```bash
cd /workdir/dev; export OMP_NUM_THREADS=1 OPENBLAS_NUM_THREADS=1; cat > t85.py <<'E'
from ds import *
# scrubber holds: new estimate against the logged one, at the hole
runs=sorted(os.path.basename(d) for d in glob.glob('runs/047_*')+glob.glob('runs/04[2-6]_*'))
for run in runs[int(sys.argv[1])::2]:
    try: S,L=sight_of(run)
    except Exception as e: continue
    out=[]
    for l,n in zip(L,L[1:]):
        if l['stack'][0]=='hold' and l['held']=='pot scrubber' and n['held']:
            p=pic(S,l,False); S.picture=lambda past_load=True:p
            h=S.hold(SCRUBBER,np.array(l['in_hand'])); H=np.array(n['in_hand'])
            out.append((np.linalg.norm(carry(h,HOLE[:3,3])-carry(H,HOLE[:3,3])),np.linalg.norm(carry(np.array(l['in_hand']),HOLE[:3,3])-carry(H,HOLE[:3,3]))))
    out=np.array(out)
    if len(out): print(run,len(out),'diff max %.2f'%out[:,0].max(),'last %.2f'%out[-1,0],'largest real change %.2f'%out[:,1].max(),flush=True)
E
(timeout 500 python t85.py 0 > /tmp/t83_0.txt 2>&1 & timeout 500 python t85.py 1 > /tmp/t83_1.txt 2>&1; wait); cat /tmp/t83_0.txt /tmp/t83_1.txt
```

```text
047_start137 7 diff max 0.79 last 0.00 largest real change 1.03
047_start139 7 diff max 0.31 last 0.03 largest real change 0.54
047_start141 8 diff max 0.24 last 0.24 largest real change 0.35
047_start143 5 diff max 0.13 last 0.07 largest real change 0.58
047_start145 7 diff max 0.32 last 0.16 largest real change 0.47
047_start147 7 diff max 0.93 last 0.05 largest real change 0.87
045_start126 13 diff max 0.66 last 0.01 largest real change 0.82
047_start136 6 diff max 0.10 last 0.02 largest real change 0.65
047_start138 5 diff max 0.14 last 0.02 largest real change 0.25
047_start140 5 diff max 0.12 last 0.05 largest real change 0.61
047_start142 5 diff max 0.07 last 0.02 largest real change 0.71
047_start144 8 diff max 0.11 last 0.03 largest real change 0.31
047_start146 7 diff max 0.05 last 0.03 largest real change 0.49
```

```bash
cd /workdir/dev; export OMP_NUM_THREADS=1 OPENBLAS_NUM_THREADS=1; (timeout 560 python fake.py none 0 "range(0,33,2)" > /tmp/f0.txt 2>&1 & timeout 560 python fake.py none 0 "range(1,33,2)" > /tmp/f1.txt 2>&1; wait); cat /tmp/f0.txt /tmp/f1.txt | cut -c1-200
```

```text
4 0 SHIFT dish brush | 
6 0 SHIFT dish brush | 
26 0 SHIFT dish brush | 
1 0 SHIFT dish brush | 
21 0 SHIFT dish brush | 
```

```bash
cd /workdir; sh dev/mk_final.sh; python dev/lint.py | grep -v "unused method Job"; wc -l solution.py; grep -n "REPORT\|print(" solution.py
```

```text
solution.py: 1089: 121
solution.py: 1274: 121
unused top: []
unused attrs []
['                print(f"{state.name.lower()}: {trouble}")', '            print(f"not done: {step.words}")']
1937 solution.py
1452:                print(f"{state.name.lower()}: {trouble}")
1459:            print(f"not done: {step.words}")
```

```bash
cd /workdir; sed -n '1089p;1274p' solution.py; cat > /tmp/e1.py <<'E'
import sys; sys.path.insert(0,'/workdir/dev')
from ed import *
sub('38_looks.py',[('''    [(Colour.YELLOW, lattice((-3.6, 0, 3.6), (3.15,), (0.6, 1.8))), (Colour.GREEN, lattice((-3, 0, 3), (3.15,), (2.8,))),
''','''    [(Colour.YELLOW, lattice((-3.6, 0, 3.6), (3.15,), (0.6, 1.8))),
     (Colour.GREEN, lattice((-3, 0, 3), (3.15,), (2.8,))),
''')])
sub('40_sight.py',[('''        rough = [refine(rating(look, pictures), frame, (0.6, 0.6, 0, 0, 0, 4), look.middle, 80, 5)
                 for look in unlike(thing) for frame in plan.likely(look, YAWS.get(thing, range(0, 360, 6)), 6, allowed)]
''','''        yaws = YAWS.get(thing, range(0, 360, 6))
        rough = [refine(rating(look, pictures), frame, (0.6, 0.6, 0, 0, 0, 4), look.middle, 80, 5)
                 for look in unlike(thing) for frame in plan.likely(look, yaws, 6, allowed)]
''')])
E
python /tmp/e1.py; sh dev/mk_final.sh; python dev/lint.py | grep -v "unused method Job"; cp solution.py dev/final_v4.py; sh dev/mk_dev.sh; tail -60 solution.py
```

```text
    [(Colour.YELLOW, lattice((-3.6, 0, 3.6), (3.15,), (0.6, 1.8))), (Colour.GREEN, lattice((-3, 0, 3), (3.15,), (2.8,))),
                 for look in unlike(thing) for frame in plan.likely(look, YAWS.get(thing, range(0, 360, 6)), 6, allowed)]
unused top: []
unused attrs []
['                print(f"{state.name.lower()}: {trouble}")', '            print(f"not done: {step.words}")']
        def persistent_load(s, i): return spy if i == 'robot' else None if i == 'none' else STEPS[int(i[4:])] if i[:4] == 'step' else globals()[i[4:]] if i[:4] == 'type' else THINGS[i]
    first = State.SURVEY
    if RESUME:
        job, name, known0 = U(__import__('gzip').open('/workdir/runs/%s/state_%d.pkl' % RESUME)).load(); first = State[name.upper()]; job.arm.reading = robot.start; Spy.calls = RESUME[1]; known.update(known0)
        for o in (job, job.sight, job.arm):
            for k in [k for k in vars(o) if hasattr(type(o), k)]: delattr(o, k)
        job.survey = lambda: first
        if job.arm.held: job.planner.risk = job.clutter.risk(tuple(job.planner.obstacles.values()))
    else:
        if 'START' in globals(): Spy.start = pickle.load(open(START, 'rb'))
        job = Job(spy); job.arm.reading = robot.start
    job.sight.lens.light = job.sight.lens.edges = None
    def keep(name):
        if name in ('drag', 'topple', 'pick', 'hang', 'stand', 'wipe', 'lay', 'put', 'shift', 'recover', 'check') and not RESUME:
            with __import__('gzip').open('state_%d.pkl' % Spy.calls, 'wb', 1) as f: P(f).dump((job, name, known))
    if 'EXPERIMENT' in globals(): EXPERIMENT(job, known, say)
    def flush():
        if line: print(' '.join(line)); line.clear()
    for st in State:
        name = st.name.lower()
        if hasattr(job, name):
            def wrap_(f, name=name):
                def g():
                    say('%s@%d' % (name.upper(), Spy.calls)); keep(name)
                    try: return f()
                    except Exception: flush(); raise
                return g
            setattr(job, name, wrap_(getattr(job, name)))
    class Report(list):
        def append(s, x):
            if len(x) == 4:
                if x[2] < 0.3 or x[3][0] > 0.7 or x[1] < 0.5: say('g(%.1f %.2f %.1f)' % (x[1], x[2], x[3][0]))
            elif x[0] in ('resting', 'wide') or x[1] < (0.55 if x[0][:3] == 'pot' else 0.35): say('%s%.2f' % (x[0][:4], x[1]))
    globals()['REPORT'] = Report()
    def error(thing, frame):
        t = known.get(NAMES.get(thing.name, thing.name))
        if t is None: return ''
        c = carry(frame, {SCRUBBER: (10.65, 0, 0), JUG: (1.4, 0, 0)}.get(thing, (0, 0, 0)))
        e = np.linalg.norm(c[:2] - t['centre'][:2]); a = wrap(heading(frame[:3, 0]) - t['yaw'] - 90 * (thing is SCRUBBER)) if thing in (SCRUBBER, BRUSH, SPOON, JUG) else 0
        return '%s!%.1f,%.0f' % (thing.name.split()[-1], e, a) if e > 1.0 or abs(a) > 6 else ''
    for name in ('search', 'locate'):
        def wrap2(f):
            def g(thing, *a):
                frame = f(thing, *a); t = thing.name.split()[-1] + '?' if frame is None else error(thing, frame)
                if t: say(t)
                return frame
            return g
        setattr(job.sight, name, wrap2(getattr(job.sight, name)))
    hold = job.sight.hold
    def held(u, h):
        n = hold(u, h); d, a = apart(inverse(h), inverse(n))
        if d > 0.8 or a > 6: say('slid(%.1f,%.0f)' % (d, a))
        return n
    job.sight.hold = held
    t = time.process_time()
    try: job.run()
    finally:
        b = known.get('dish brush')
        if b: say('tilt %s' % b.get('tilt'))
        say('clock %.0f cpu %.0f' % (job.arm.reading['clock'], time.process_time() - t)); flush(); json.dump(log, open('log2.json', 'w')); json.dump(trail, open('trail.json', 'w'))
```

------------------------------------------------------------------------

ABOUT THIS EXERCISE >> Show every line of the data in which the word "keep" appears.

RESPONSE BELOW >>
    def keep(name):
                    say('%s@%d' % (name.upper(), Spy.calls)); keep(name)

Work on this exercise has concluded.